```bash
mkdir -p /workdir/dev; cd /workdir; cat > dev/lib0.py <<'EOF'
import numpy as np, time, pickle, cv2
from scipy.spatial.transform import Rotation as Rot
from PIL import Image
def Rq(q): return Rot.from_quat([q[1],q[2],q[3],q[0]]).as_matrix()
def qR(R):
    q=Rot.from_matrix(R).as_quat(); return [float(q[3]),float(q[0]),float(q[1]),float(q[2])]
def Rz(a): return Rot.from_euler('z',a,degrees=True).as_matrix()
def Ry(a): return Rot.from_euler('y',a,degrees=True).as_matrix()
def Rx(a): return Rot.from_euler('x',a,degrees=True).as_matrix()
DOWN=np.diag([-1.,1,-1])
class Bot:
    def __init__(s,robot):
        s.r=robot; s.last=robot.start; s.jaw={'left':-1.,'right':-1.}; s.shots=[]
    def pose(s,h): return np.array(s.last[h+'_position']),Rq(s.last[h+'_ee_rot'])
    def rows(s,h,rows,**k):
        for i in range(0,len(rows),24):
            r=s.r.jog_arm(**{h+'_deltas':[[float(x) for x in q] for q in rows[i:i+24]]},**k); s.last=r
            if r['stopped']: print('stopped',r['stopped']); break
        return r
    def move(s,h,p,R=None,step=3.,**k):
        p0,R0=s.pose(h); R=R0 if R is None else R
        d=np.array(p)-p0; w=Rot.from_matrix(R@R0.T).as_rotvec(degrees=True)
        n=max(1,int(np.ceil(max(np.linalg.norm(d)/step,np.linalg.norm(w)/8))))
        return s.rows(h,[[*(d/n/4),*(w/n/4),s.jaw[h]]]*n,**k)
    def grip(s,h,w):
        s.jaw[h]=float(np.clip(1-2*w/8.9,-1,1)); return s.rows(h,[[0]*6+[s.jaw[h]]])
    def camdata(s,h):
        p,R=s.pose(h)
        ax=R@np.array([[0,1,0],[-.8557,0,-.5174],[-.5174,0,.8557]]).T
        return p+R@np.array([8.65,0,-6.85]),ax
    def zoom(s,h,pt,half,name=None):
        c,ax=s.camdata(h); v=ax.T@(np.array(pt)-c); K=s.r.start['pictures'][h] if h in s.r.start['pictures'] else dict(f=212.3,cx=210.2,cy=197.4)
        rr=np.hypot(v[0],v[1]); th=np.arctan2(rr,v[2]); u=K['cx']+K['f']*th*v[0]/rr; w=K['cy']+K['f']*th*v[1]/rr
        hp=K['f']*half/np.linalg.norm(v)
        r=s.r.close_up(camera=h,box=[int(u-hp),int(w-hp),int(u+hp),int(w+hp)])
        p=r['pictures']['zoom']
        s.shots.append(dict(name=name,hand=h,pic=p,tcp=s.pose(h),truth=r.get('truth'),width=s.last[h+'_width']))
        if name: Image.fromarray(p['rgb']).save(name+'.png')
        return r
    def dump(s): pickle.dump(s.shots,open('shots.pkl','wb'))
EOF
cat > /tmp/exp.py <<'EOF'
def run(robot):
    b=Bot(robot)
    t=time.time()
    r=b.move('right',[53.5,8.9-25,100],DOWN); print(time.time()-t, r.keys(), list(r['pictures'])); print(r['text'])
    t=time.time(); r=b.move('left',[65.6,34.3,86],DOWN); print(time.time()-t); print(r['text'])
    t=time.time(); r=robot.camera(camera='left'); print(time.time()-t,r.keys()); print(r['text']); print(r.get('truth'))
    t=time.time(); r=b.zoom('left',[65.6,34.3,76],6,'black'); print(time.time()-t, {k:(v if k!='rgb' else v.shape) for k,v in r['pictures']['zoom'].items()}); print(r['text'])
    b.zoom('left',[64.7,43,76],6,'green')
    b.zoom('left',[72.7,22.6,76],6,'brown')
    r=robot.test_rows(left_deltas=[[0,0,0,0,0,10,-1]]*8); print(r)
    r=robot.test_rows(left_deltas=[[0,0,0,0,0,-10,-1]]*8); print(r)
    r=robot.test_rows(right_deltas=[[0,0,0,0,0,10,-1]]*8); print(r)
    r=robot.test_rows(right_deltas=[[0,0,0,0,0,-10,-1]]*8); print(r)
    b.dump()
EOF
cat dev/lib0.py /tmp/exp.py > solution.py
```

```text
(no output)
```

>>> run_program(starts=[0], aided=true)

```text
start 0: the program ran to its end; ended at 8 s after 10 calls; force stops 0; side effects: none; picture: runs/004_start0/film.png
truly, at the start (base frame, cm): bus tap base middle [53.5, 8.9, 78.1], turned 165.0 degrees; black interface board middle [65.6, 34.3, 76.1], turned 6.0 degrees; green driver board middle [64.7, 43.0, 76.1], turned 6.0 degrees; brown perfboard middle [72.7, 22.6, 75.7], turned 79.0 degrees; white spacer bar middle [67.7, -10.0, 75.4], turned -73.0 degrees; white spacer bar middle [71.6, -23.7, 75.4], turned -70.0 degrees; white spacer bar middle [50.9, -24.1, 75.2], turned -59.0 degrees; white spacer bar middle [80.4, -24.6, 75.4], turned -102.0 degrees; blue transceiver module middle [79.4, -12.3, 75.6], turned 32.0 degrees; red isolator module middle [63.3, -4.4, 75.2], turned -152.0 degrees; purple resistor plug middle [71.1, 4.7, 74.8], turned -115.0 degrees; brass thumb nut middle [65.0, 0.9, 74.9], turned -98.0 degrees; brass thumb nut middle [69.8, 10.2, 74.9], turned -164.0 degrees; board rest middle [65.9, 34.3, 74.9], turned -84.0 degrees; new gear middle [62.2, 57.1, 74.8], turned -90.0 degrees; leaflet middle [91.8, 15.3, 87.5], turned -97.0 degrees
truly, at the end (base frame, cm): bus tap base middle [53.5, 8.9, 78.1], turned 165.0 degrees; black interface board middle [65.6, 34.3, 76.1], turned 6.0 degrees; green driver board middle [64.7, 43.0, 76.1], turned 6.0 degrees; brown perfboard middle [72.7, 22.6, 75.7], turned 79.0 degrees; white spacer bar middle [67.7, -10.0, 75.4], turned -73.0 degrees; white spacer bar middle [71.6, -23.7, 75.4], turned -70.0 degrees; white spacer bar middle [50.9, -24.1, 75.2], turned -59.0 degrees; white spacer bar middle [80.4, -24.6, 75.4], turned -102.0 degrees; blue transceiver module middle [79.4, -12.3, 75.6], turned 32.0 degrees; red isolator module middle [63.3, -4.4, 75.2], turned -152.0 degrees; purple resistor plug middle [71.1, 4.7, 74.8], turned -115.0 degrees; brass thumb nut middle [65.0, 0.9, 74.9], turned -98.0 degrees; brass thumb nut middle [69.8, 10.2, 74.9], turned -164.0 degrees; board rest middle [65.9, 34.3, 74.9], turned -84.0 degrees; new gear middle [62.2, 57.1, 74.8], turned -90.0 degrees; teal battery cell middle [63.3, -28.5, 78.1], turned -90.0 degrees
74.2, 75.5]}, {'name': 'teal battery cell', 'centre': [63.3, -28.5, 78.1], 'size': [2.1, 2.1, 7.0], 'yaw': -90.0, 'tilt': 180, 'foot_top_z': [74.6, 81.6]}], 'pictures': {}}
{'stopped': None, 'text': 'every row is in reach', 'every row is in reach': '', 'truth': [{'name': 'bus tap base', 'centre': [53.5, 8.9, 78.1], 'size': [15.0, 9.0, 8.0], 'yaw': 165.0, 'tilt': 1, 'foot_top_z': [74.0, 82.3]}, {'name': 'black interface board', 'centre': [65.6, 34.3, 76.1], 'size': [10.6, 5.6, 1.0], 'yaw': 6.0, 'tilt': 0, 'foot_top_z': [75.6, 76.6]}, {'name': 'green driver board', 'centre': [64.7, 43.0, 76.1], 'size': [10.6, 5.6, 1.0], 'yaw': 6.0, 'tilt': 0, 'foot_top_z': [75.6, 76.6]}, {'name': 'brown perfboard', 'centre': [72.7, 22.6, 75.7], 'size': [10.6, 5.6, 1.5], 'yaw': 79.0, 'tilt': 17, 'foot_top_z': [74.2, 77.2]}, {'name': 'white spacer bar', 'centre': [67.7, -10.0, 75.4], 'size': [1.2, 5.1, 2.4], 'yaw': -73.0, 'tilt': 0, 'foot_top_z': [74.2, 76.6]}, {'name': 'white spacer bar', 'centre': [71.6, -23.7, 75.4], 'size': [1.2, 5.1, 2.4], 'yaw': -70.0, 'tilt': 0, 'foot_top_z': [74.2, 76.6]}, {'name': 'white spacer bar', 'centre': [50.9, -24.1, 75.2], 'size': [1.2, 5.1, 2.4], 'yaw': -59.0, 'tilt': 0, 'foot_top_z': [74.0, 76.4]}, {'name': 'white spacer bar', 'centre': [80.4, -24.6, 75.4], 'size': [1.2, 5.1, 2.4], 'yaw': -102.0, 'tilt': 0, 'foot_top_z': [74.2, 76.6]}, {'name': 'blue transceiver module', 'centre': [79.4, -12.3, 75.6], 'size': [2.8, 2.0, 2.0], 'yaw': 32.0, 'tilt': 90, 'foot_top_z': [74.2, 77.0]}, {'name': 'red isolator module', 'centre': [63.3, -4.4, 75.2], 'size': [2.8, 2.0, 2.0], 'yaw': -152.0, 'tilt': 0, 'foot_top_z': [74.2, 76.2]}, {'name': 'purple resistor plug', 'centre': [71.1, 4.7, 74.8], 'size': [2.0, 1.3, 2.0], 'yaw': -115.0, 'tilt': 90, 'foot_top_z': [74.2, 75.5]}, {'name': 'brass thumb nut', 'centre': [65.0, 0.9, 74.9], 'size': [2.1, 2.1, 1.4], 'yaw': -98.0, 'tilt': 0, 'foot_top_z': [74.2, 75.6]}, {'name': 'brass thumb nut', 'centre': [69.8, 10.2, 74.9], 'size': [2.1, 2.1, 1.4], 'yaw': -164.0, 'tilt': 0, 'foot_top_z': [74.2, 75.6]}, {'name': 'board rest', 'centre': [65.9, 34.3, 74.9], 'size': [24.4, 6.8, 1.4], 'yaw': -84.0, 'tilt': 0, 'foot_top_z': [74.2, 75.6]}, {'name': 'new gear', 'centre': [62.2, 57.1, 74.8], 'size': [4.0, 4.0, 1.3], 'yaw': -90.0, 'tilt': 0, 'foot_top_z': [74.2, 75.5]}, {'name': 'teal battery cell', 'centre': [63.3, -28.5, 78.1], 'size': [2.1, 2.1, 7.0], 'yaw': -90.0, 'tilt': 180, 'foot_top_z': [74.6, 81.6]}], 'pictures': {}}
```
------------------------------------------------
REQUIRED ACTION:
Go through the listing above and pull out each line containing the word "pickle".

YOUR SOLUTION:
import numpy as np, time, pickle, cv2
    def dump(s): pickle.dump(s.shots,open('shots.pkl','wb'))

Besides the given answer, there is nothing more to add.